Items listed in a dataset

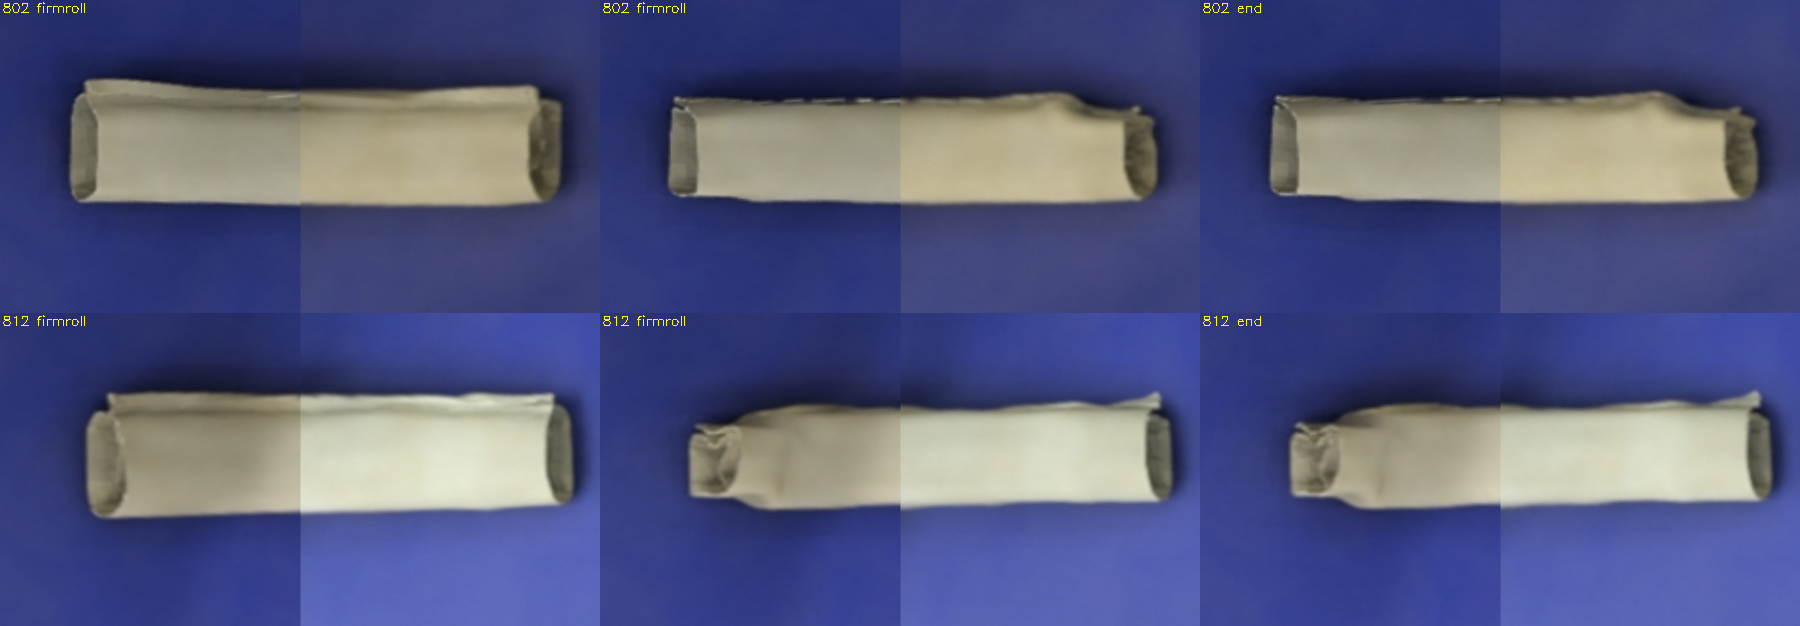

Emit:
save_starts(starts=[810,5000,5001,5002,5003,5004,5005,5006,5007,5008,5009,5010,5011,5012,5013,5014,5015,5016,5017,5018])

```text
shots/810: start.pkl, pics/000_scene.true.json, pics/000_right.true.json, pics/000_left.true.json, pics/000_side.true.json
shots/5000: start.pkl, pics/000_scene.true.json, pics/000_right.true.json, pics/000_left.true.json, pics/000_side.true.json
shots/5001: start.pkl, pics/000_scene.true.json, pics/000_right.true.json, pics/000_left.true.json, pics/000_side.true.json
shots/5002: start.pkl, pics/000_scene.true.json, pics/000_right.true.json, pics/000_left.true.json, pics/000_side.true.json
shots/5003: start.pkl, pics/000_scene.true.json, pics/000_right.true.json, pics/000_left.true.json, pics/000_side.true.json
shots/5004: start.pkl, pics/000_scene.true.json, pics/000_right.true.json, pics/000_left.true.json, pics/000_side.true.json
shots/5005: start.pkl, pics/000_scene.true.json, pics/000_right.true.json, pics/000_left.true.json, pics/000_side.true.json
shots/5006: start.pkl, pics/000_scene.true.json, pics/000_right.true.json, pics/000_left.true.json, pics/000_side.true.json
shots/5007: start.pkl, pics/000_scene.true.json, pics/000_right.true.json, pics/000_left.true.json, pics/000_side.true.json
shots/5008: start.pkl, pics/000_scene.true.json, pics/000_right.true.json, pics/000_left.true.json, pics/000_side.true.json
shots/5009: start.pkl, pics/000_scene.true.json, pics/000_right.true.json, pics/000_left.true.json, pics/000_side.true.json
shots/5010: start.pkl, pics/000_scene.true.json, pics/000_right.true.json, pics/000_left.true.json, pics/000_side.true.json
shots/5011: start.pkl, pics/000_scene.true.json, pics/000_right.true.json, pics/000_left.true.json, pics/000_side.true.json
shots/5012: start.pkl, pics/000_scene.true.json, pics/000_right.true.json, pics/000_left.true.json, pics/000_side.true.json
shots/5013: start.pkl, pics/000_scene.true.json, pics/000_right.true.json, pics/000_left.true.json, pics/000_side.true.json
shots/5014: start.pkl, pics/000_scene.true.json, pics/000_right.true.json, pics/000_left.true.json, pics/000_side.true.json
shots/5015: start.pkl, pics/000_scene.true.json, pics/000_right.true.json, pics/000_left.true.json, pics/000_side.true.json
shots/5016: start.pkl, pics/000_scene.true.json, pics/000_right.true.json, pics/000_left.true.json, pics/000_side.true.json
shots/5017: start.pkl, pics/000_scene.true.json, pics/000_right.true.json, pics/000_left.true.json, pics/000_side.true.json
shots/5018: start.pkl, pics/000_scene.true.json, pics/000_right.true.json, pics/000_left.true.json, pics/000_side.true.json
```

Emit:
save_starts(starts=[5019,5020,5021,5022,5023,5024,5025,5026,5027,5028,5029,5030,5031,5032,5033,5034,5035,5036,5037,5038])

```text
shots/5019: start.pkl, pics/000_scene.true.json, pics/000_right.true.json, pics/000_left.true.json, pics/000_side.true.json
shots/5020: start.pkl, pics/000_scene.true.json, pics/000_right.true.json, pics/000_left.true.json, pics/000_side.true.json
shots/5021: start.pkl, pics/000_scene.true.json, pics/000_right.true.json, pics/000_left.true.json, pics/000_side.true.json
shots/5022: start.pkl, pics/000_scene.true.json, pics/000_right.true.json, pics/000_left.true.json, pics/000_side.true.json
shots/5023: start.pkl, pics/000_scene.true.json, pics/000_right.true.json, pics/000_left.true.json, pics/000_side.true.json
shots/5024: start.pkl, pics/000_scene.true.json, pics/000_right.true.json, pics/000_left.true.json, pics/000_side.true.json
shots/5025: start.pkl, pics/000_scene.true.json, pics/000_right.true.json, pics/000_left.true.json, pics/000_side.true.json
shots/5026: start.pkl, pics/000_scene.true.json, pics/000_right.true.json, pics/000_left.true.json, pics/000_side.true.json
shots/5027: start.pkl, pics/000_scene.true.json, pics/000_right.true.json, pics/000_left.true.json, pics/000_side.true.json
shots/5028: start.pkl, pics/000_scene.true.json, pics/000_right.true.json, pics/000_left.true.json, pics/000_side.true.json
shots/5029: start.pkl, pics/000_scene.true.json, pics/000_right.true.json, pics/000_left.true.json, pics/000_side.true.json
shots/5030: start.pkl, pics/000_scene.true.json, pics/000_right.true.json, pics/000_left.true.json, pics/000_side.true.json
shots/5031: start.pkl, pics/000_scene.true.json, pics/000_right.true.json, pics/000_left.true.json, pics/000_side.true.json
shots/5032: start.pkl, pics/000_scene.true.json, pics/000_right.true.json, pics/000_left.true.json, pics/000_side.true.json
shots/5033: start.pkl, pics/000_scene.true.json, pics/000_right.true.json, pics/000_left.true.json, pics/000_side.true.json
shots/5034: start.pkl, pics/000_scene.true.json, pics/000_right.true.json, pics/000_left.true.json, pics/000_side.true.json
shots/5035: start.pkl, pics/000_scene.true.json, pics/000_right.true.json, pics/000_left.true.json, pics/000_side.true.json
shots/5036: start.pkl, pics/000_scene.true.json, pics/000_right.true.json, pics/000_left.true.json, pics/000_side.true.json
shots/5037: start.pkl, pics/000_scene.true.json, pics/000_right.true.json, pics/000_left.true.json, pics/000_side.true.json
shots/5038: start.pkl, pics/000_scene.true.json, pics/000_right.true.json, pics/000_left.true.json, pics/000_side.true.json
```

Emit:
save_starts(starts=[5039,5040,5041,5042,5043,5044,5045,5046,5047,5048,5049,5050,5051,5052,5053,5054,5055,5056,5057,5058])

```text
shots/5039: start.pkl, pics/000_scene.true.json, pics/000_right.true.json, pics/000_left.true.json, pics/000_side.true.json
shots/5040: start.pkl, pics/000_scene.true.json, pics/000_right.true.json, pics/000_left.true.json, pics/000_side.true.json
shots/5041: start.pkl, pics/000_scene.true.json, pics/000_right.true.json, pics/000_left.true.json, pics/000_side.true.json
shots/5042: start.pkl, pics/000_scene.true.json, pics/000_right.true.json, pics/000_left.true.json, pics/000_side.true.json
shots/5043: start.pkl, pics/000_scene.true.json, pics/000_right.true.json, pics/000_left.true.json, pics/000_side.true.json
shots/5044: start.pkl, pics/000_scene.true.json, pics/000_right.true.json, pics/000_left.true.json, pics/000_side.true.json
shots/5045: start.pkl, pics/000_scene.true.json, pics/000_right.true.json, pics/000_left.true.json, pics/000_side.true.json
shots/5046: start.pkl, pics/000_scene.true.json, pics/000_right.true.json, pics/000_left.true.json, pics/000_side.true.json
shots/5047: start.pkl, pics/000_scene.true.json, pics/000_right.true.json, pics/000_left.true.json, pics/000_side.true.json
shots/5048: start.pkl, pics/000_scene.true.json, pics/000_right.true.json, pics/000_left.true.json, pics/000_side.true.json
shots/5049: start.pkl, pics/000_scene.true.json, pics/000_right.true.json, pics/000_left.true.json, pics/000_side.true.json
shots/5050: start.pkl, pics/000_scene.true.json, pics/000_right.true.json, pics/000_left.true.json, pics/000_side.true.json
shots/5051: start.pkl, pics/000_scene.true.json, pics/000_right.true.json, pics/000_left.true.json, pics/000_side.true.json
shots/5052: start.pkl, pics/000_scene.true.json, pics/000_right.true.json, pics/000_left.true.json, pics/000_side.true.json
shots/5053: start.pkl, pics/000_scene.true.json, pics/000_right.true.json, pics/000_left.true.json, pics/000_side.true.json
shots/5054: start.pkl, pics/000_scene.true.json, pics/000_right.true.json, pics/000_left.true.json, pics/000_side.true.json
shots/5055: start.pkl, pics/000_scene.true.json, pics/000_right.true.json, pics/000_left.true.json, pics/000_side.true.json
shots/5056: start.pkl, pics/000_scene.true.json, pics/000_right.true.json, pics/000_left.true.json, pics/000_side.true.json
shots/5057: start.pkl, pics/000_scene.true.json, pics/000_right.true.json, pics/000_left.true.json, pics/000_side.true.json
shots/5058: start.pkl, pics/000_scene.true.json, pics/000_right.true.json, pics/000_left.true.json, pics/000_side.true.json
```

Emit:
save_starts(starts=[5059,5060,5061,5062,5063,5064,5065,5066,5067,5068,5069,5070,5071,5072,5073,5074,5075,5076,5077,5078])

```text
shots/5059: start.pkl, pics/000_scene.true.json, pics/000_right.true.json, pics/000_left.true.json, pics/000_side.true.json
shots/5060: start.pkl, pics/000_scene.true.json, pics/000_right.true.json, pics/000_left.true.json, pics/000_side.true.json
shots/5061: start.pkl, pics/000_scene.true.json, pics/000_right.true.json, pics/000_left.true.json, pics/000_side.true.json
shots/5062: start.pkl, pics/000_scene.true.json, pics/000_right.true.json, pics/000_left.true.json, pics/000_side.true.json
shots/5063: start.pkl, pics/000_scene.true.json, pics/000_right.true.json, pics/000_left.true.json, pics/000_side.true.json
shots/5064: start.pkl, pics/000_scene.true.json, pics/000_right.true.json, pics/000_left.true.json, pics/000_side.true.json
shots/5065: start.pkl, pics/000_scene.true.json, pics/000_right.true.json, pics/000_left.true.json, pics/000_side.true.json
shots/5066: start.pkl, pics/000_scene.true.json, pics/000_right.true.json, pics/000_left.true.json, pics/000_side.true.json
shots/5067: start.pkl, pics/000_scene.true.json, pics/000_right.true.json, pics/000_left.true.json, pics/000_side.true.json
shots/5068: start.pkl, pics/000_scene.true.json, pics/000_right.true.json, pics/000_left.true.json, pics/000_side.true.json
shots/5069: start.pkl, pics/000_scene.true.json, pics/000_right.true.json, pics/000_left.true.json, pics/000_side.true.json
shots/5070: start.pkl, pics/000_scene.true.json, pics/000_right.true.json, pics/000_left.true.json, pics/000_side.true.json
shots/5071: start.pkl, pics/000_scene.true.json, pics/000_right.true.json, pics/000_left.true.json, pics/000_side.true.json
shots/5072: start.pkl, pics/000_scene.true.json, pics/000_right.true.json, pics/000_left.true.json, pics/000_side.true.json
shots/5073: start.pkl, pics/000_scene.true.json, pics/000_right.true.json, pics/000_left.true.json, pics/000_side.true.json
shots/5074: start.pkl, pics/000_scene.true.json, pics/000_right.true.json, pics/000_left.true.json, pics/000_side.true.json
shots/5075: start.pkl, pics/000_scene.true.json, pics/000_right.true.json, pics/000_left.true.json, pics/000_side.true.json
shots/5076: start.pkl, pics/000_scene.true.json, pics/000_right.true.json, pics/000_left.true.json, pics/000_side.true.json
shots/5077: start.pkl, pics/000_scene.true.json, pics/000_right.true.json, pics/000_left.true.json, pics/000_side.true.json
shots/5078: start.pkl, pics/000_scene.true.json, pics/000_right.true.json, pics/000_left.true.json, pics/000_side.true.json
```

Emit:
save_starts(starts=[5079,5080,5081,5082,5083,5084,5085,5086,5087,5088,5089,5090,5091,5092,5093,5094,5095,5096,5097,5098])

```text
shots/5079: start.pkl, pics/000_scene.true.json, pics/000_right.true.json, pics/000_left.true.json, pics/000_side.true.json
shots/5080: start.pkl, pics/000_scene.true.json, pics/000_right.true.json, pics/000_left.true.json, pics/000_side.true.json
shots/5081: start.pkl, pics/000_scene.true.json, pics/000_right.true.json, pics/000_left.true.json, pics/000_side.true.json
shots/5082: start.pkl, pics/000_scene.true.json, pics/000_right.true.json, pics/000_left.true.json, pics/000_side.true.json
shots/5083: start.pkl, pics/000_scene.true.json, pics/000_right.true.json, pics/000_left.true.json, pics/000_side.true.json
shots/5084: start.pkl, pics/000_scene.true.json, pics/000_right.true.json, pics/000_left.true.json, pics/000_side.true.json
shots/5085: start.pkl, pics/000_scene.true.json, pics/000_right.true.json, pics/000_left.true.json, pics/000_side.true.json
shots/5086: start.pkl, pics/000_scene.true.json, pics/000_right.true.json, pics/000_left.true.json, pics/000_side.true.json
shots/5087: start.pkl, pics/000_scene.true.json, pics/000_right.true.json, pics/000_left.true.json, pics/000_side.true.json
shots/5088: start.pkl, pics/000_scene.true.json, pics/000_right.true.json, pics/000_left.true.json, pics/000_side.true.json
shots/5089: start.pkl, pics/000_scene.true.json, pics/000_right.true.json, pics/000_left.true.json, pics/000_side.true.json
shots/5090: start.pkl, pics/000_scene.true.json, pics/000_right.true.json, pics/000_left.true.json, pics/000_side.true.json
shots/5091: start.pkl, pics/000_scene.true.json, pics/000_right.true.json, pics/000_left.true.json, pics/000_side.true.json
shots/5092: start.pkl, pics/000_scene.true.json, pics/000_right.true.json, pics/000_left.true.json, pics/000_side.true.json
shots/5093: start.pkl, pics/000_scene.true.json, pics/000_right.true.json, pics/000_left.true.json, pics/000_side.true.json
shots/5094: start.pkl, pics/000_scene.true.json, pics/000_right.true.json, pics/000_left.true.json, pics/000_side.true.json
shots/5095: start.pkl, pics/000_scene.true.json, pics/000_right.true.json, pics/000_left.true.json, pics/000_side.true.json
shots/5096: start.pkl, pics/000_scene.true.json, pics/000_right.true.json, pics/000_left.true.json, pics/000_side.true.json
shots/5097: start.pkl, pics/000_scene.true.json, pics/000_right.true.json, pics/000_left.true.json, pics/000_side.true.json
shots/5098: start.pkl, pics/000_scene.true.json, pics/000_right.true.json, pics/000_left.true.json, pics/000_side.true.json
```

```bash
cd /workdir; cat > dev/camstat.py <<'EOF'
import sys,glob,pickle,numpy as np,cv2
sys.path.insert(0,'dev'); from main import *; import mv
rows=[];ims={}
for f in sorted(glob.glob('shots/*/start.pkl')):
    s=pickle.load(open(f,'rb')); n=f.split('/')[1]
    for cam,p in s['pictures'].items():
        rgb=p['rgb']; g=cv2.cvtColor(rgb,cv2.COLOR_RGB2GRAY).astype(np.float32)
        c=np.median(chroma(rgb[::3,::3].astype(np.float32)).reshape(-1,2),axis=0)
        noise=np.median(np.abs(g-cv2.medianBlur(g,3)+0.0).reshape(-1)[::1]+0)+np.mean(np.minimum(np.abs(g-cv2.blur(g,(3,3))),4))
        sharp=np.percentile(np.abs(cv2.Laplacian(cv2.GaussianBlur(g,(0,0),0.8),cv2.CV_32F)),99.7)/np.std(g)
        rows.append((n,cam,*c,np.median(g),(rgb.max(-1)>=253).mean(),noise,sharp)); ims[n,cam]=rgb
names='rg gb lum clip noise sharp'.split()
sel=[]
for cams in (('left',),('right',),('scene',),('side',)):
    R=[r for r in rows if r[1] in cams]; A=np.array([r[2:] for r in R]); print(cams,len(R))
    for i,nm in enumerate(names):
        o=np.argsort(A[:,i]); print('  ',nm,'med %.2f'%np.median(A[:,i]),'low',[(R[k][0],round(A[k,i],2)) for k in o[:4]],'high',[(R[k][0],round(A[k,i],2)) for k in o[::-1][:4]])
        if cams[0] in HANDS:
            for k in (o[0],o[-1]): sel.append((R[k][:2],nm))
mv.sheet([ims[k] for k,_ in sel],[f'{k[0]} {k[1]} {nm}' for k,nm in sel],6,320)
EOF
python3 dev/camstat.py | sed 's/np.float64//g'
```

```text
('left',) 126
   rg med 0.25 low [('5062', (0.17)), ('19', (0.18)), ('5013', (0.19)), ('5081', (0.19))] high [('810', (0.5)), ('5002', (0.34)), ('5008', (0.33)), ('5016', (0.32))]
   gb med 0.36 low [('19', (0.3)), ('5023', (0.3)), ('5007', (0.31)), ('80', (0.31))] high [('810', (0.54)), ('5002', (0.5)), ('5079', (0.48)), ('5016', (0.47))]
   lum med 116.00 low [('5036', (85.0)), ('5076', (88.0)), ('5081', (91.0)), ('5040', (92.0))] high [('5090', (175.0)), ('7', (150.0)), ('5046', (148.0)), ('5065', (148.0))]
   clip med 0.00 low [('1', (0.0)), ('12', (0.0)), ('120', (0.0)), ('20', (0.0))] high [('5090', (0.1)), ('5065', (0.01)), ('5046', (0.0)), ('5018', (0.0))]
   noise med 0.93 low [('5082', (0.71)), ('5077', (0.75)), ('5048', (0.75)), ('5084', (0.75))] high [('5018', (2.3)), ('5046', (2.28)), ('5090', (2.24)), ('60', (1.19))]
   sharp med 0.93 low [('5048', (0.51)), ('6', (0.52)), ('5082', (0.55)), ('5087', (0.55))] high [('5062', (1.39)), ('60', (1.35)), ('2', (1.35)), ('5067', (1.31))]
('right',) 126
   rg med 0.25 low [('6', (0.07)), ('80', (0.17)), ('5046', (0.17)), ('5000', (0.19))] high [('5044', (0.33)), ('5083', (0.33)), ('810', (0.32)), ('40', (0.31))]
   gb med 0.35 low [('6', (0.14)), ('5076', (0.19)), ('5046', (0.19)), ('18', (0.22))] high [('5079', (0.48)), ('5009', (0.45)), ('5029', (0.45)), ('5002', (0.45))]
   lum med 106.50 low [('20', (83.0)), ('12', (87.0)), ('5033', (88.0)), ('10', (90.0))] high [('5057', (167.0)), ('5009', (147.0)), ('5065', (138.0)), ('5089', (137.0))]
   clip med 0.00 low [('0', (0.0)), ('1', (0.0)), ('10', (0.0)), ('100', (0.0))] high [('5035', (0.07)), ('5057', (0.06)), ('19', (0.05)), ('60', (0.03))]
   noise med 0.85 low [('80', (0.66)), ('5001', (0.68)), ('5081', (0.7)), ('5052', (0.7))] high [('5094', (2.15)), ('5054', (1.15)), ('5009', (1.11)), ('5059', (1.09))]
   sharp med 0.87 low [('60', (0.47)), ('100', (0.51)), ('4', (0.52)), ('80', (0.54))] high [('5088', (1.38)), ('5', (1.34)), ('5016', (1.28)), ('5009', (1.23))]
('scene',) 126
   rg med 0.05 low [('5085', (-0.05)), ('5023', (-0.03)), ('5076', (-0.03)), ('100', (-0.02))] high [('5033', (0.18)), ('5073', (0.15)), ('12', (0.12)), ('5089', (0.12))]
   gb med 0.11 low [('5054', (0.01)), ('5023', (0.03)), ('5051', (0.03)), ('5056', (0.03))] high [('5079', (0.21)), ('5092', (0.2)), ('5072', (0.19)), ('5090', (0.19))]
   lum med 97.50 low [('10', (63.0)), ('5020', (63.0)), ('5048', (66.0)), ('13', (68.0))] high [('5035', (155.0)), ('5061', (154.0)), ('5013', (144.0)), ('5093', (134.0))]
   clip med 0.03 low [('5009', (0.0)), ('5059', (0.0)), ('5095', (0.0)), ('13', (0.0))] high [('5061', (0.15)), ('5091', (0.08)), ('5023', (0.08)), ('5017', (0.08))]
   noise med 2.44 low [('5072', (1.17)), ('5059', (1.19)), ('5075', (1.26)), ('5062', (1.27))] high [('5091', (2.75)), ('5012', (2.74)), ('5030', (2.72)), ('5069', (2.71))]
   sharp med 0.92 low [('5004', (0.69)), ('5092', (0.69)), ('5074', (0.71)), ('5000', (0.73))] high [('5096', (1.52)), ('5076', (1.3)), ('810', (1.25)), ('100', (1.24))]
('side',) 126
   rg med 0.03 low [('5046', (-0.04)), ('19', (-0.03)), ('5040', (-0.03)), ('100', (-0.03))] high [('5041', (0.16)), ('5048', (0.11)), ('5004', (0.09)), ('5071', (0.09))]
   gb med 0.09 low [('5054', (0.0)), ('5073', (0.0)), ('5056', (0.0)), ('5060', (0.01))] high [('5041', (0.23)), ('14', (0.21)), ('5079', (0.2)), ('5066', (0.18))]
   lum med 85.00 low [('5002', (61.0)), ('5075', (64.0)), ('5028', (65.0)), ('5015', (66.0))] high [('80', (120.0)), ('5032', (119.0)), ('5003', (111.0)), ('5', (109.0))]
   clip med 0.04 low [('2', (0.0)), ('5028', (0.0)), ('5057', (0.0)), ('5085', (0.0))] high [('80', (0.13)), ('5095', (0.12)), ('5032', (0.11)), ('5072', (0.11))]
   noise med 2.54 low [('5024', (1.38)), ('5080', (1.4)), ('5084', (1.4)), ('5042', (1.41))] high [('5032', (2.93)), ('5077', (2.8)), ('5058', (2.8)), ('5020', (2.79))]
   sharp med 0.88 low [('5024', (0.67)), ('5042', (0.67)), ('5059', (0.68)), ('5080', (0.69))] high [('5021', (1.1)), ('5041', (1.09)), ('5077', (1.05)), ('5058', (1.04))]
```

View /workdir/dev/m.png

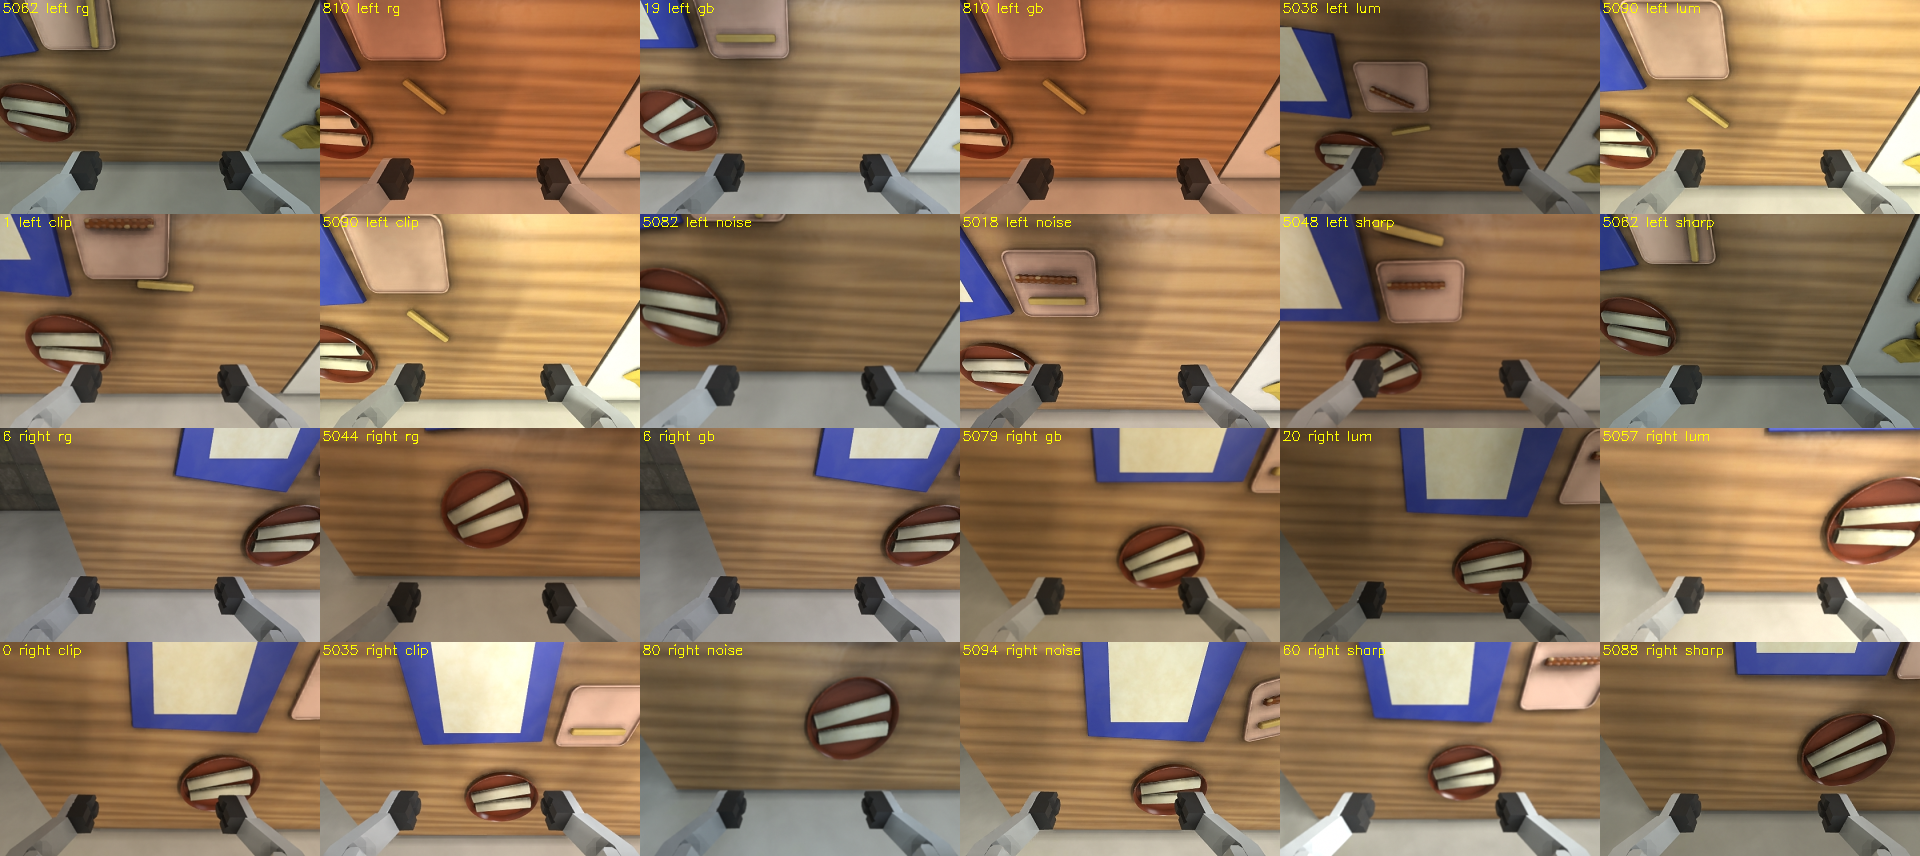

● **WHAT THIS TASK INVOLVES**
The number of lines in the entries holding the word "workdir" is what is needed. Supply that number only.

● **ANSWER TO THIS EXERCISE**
2